Posted on 03/21/10 by Phoebe 2 Comments

The Summoning (Darkest Powers, #1)
The Summoning by Kelley Armstrong

My rating: 3 of 5 stars

Oh, how I wanted to adore Kelley Armstrong’s The Summoning.

And, to be fair, there’s a lot to like here between just the cover and the first handful of chapters. Armstrong promises us the dark and alluring story of Chloe Saunders, a fifteen-year-old girl who, in one day, both gets her first period and starts seeing ghosts. I was initially won over by what seemed like the depth of Chloe’s character–not only does she suffer from the very real adolescent affliction of menstruation, but she also seems believably complex; she has interests (movies), flaws (she’s a stutterer), and isn’t perfect looking (though the cover accurately reflects her appearance, something that’s unfortunately rare in YA book covers, she’s short and underdeveloped for her age).

But as the story progressed, and Chloe was shipped off to the Lyle House, a residential home for mentally-ill teenagers, my enthusiasm for the story waned. Initially, I thought this had something to do with Chloe’s voice. Armstrong’s sentences are brief and sometimes abrupt–she relies on sentence fragments just a little too much for my liking. She also has an unfortunate tendency to engage in the dreaded infodump. There isn’t a single conversation or passage in here that discusses the characters’ underlying supernatural powers in a way that I’d call artful.
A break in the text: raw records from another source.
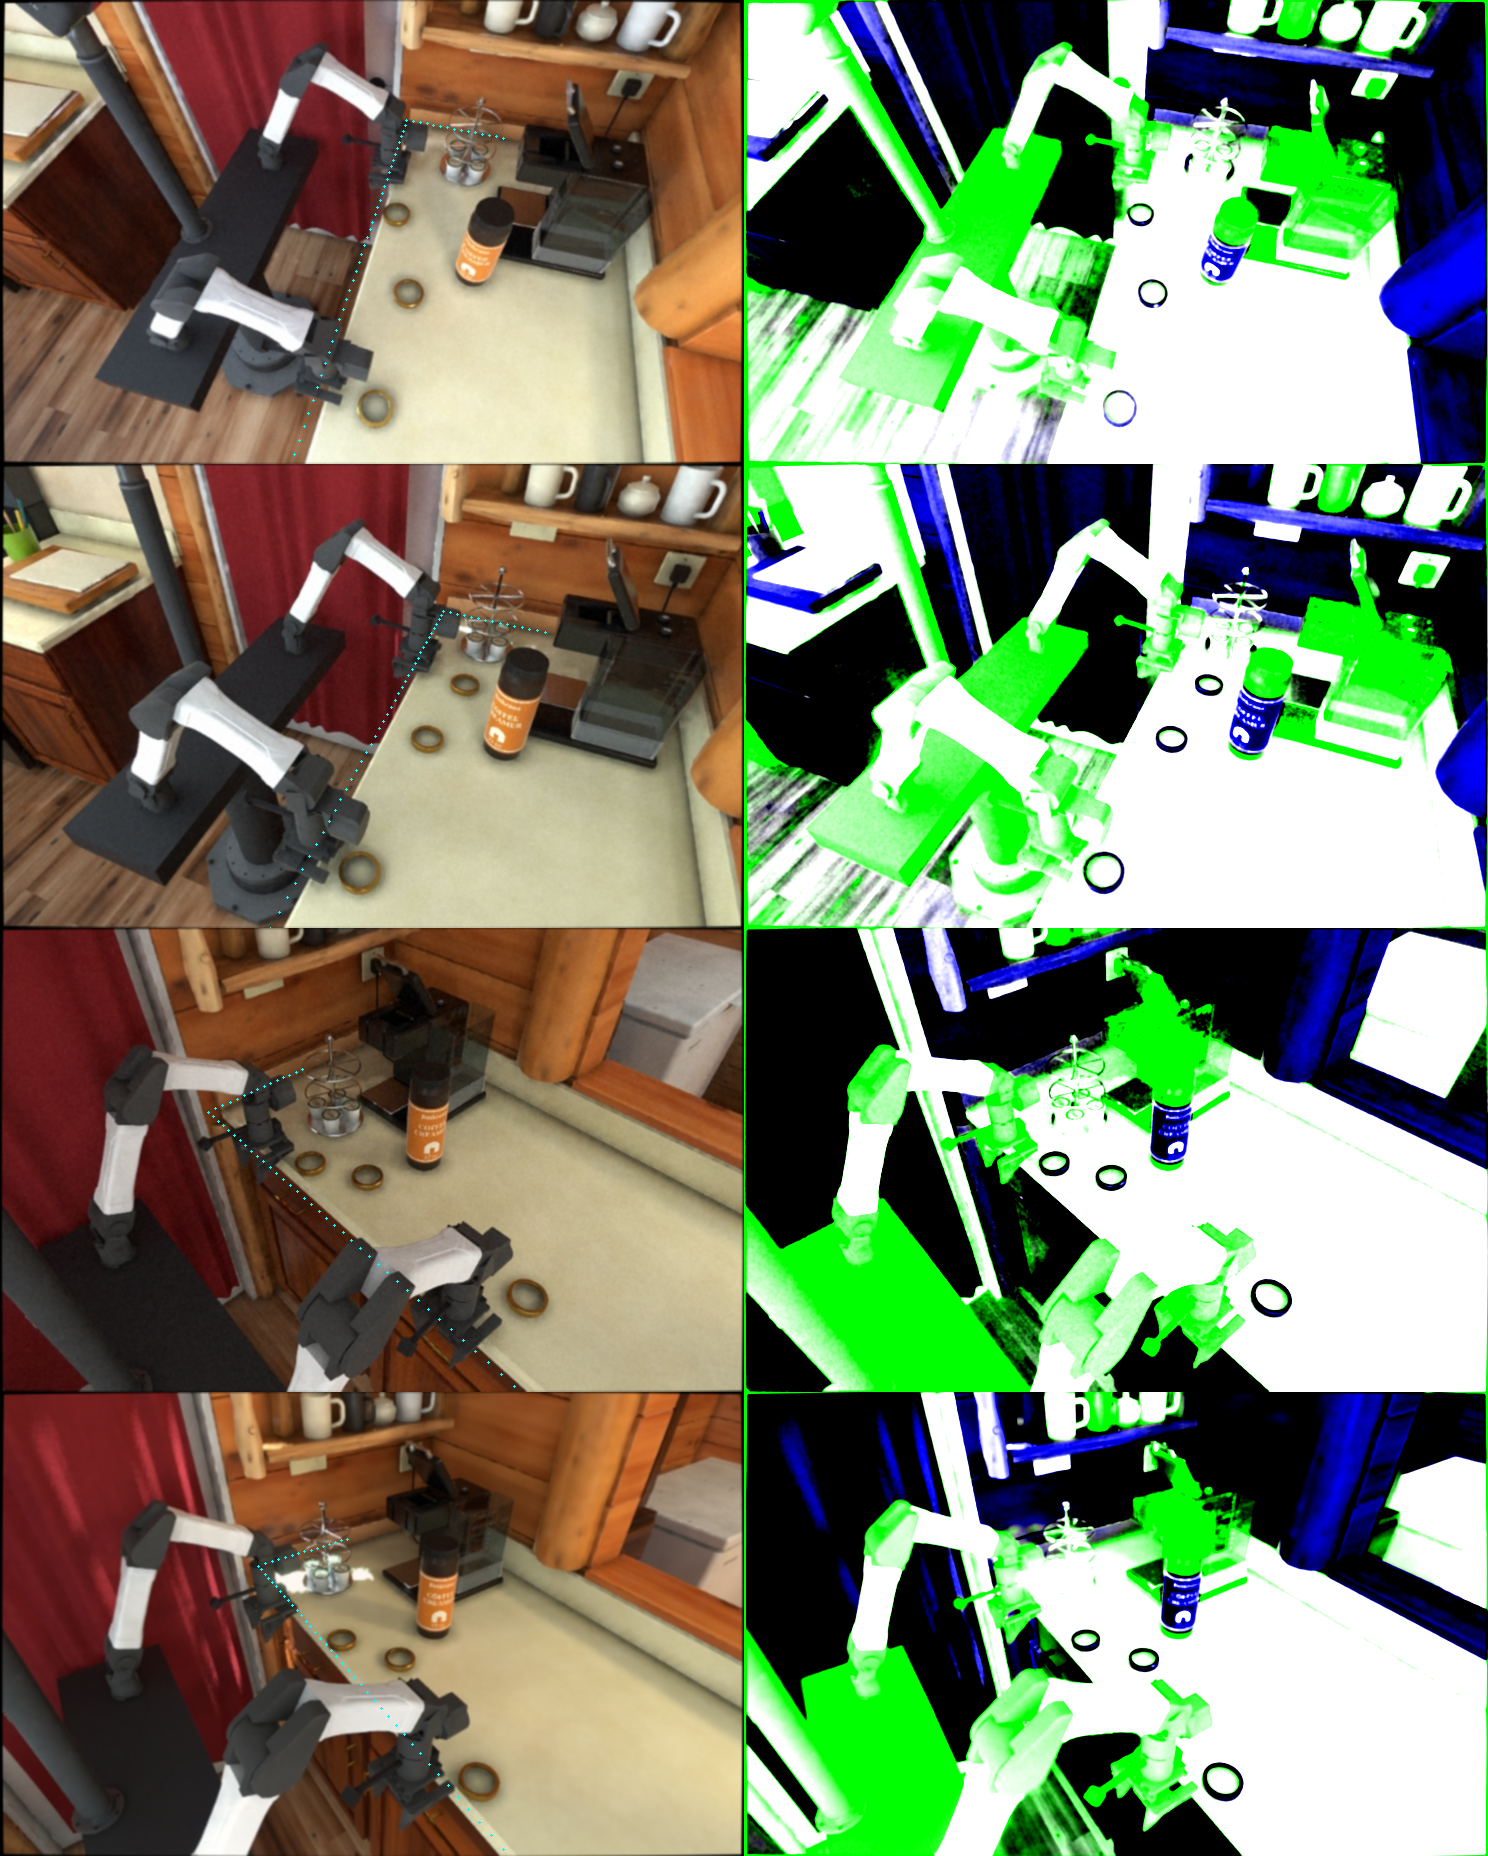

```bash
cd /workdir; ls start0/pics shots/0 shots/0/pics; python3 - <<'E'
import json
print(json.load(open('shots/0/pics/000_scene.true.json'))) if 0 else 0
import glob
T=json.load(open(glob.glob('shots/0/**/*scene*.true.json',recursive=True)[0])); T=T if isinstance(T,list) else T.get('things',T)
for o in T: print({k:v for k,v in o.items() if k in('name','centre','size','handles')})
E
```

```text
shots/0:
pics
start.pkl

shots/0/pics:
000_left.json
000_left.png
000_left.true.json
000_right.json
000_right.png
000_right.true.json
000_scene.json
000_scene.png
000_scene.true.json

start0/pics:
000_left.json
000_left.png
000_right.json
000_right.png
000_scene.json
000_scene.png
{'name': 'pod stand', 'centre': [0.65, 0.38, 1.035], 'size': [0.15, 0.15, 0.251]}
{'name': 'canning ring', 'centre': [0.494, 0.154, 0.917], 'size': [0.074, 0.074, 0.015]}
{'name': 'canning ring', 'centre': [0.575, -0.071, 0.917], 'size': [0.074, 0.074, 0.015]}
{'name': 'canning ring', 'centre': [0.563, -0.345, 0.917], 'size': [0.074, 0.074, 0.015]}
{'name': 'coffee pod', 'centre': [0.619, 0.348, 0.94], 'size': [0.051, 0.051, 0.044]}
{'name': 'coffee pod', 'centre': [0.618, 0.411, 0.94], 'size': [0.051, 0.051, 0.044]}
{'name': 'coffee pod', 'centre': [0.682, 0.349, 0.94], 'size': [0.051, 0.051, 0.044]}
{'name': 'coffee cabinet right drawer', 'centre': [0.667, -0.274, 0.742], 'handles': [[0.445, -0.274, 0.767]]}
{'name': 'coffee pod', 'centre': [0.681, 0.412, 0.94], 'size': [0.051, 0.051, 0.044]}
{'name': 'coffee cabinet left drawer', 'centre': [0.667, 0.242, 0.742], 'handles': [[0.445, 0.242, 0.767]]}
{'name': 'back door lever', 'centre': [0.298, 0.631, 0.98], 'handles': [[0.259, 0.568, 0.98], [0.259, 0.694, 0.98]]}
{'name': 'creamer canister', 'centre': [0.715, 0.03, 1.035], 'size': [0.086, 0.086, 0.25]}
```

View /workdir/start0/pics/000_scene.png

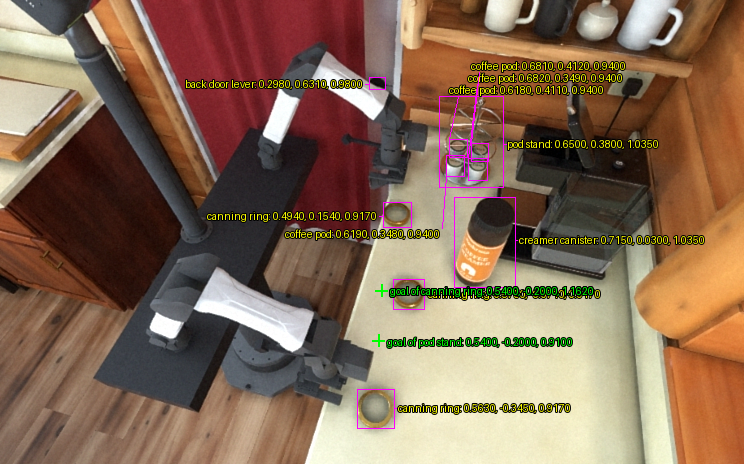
(And a brief aside: I’d die happy if I never read another YA novel where a character researches his or her supernatural predicament via wikipedia. Yes, I realize that this is how modern teenagers get information. But encyclopedia passages repeated verbatim is just never interesting, whether the source is The World Book or google, and protracted descriptions of the minutia of their search–typing in URLs and the like–are just really tiresome. I always get the feeling that the author is trying to say “Hey, I know the technology of kids these days!” but I’m never quite convinced. That Armstrong botched a description of Nintendo’s PictoChat didn’t help much either–I’ve never known anyone who would draw inscrutable hieroglyphs on there when they could just type something out–or even write it. Anyway . . .)
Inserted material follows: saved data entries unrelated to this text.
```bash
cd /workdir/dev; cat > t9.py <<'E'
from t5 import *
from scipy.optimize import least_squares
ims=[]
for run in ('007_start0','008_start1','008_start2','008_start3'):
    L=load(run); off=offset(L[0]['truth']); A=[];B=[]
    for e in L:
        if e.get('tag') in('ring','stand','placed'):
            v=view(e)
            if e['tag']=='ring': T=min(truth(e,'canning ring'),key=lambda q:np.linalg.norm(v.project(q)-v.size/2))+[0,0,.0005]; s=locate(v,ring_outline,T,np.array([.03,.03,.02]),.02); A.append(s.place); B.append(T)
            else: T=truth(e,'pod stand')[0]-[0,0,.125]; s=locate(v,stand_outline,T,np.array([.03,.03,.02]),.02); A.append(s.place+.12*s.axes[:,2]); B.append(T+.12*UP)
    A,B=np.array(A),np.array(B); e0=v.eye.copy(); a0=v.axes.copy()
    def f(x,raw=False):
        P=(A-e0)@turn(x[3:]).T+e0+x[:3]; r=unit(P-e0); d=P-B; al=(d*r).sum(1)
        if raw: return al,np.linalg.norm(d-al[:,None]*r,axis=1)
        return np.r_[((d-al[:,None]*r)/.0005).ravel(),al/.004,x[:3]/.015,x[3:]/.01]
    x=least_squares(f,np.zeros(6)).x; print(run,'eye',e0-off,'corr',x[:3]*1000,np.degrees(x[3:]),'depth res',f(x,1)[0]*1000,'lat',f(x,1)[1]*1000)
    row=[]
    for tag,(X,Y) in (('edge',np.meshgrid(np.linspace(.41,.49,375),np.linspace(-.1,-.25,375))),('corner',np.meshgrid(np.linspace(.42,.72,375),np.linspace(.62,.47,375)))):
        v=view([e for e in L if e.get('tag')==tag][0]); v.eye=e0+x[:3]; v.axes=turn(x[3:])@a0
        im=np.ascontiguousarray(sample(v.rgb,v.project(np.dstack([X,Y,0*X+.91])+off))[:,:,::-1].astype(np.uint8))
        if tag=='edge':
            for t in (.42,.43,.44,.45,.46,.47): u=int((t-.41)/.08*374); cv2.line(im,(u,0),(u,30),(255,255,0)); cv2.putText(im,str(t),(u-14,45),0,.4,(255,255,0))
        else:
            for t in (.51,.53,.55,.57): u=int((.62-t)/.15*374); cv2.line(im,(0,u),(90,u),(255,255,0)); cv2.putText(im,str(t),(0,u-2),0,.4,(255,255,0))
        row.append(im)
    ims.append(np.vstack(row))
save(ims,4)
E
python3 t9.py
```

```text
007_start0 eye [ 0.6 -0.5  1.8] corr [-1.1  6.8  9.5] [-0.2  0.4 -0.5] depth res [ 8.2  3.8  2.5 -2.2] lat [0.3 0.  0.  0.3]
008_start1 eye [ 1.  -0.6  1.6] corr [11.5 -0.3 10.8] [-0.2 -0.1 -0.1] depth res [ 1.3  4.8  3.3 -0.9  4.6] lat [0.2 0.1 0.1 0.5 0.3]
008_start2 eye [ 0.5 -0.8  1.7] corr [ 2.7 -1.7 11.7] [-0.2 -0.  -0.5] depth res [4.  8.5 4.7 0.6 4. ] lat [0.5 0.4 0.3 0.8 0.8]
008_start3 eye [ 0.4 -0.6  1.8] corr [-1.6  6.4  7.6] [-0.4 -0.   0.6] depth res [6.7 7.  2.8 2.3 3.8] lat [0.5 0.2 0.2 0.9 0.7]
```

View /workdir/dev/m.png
As I read further and further into The Summoning, I found myself struggling in a way that went beyond just finicky problems with voice. I’d describe this in two words: pacing problems.

The bulk of the novel’s problems take a very, very long time to unravel. This would be fine if the tensions built in a gradual and meaningful way. But unfortunately, the chapters here are both very brief and very inconsistent. Characters would be talking to ghosts in one chapter and flirting over breakfast the next. Chloe Saunders, for all of her apparent genre savvy, remains painfully clueless about the very transparent conspiracy that underlies the Lyle House–most of which I’d guessed about a quarter of the way in. Worse, I never really got a sense of the characters during the novel’s first two thirds, either. It wasn’t until about halfway through that I could even reliably tell you which character was which, and that would be in very broad strokes: Victoria’s the bitch, Derek smells, Simon’s a nerd, and Rachelle is . . . uh, black? The lack of concrete characterization and consistent tensions made it very difficult for me to care through most of the book.
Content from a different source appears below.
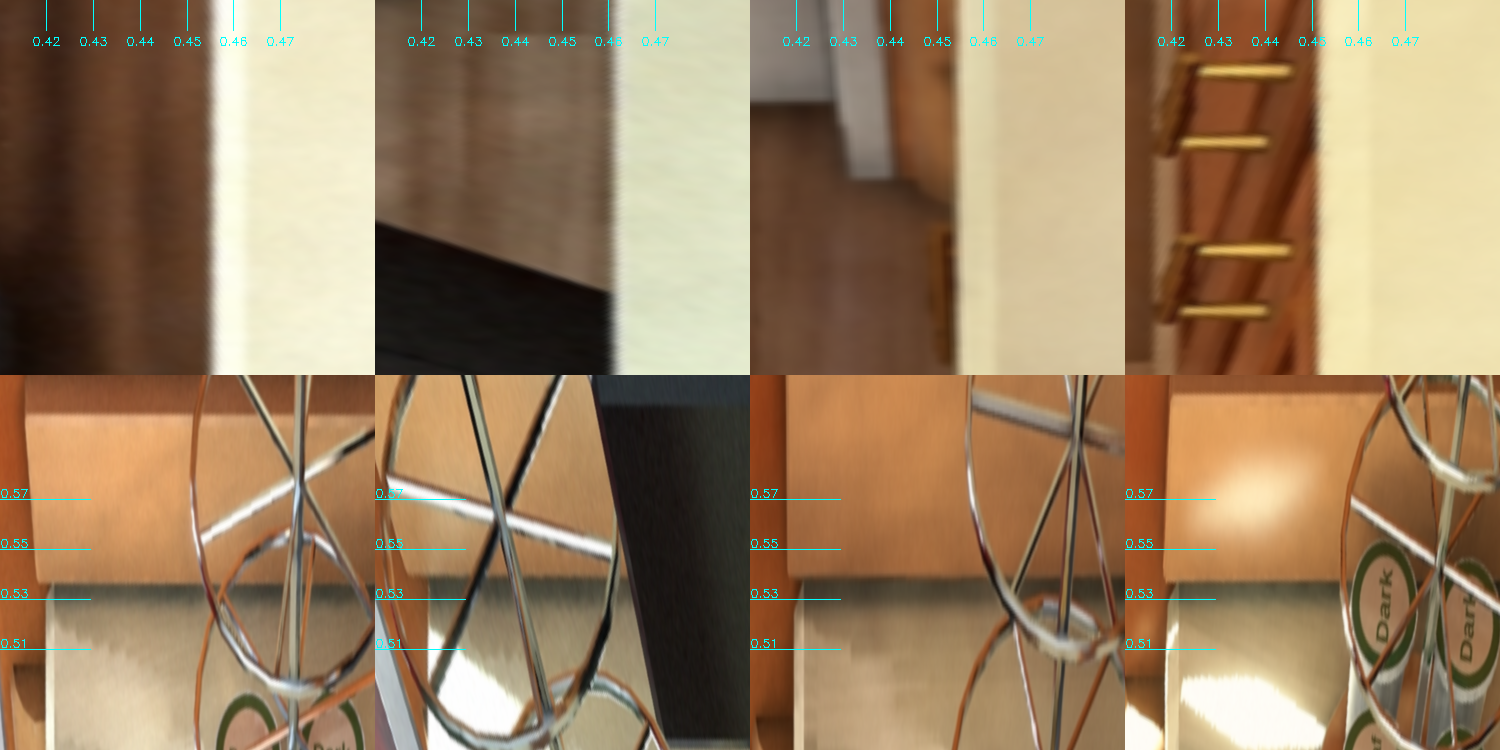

Luckily, the novel takes a sudden turn for the better in the last hundred pages or so. Finally, Chloe catches on with regards to the sinister nature of the Lyle House and, along with several other students, she sets out to finally do something about it. By necessity, the personalities of the characters were suddenly much better defined and more interesting. But then the novel ends abruptly, with absolutely none of the plot threads resolved. I’m all for cliffhangers; I love long series with rich continuity. But I also like to have a small feeling of resolution by a novel’s end. By the last page of The Summoning I had the distinct feeling that the story was just beginning. Which would have been great! Except I just wish I hadn’t had to read through four hundred pages of prose to get there.